The Viceroy Tulip Bulb or 10 Rembrandt Paintings! Culture, Commerce and Drama in Holland’s Golden Age

WILSON, N.C. — On April 9, Barton College’s Artist-in-Residence J. Chris Wilson will give an illustrated lecture on the Dutch Golden Age. The latest in the “Lunch and Learn” Art Seminar Series sponsored by the Barton Art Galleries and the Barton College Friends of Visual Arts, this event will be held from Noon until 1 p.m. in The Sam and Marjorie Ragan Writing Center and will include lunch. The cost is $10 per person for Friends of the Visual Arts members and $20 for non-members. Reservations are required. Please contact Bonnie LoSchiavo in the Barton Art Galleries at 252-399-6477 or email artgalleries@barton.edu.

“Holland’s Golden Age roughly spanned the 17th century and was a period of the unparalleled rapid development into a major world force in commerce and art,” explains Wilson. “At a moment in time in February 1637, a single tulip bulb sold for the unimaginable sum equal to the value of 10 Rembrandt paintings at the pinnacle of what is now called Tulipmania. The sum paid for the single tulip bulb was also 10 times the annual salary of a skilled craftsman or the price for a town house in Amsterdam. It was also a period of extremes in other areas of culture.”

Wilson adds that both the Viceroy Tulip and Semper Augustus Tulip sold for record prices in the speculative market at the height of Tulipmania.

Wilson’s slide lecture will cover the historical, cultural, and artistic achievements of this remarkable period, including a survey of major artists, leaders in the field of portraits like Rembrandt, genre like Vermeer, landscapes like Ruisdael, and still lifes like Claesz Heda. Time will be reserved at the end of the presentation for questions.

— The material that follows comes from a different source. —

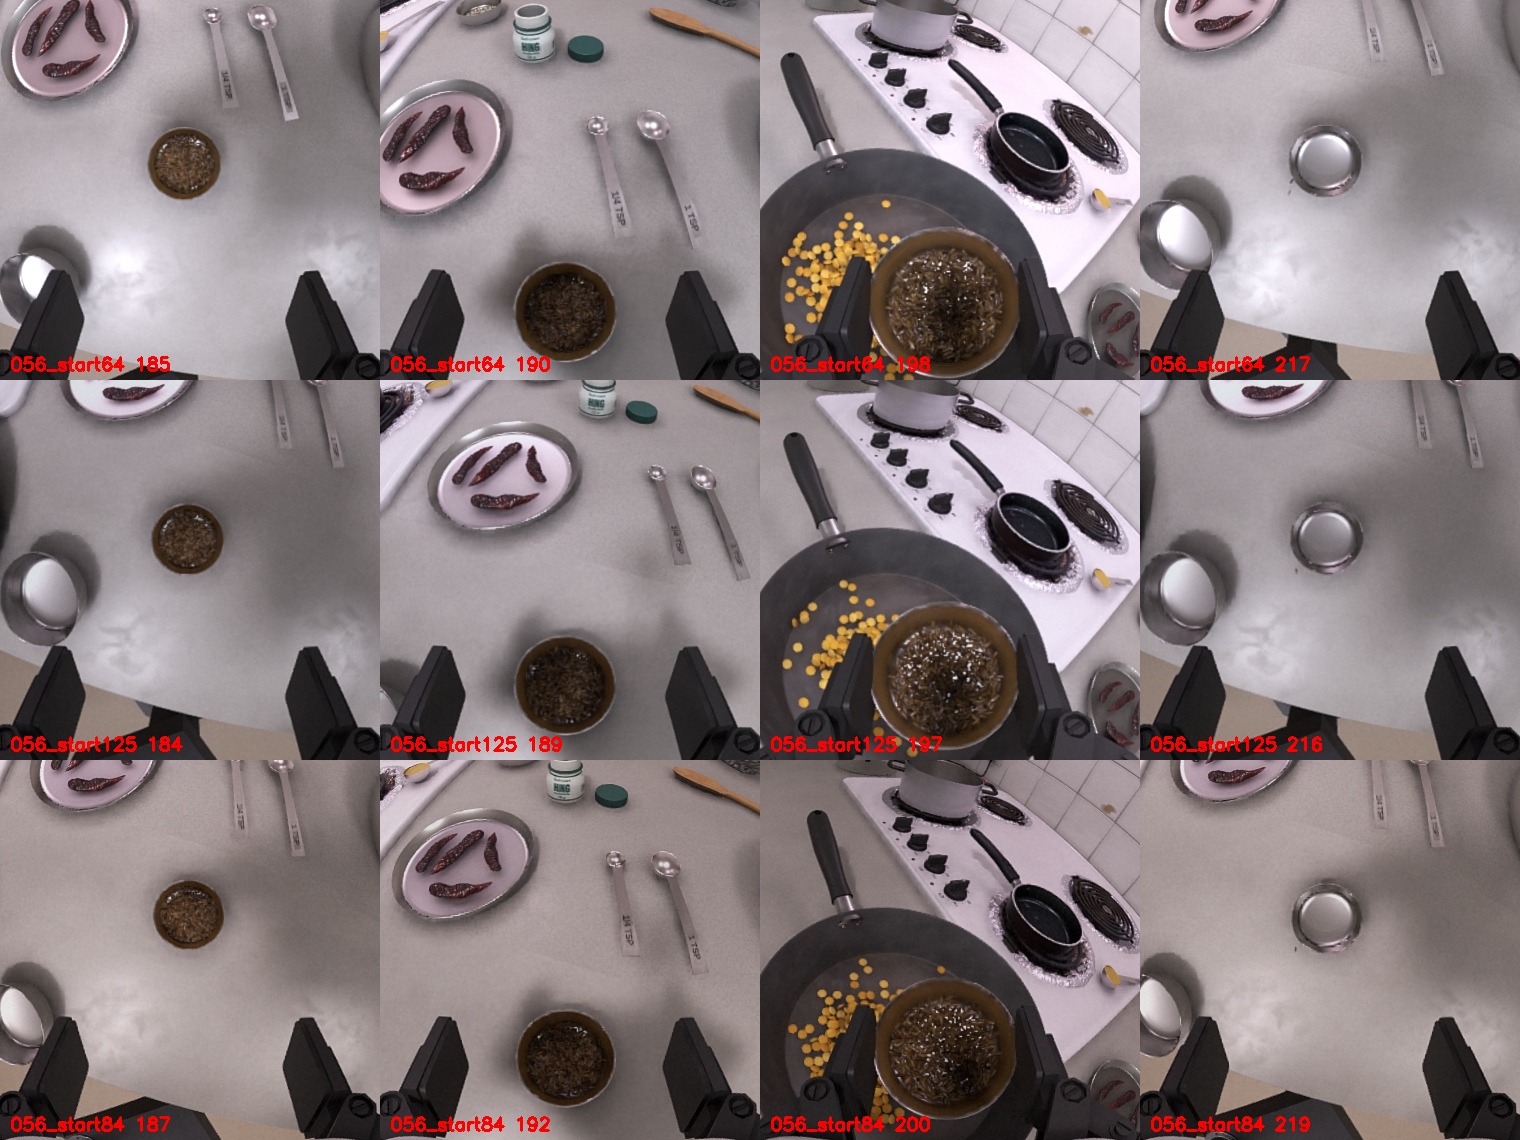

Wilson, having served on the Barton College faculty for 38 years, was named professor emeritus of art in spring 2012. With a passion for bringing art into the community, he has been involved in symposia, community presentations, and publications on art, decorative arts, and historic preservation. Wilson has also served on the boards of the Edgecombe County Cultural Arts Council, the Arts Council of Wilson, the Board of Advisors for Preservation/NC. He currently serves on the board of the Blount Bridgers Museum/Hobson Pittman Memorial Foundation, the Board of Directors of Preservation NC, and The Arts Council of Wilmington and New Hanover County.

Most recently, he is working on a 100-painting series “From Murphy to Manteo — An Artist’s Scenic Journey” of which a number of works are currently on view at the North Carolina Museum of History in Raleigh. Wilson was the subject of a feature article in the March issue of “Our State” magazine.

Wilson earned a Master of Fine Arts degree from the University of Georgia, where he also completed post-graduate work, with Lamar Dodd as his major professor. He has exhibited throughout the Southeast and across all of North Carolina. Wilson’s art is represented in numerous public and private collections in the United States, especially in the Southeast, and in England, Japan and Saudi Arabia.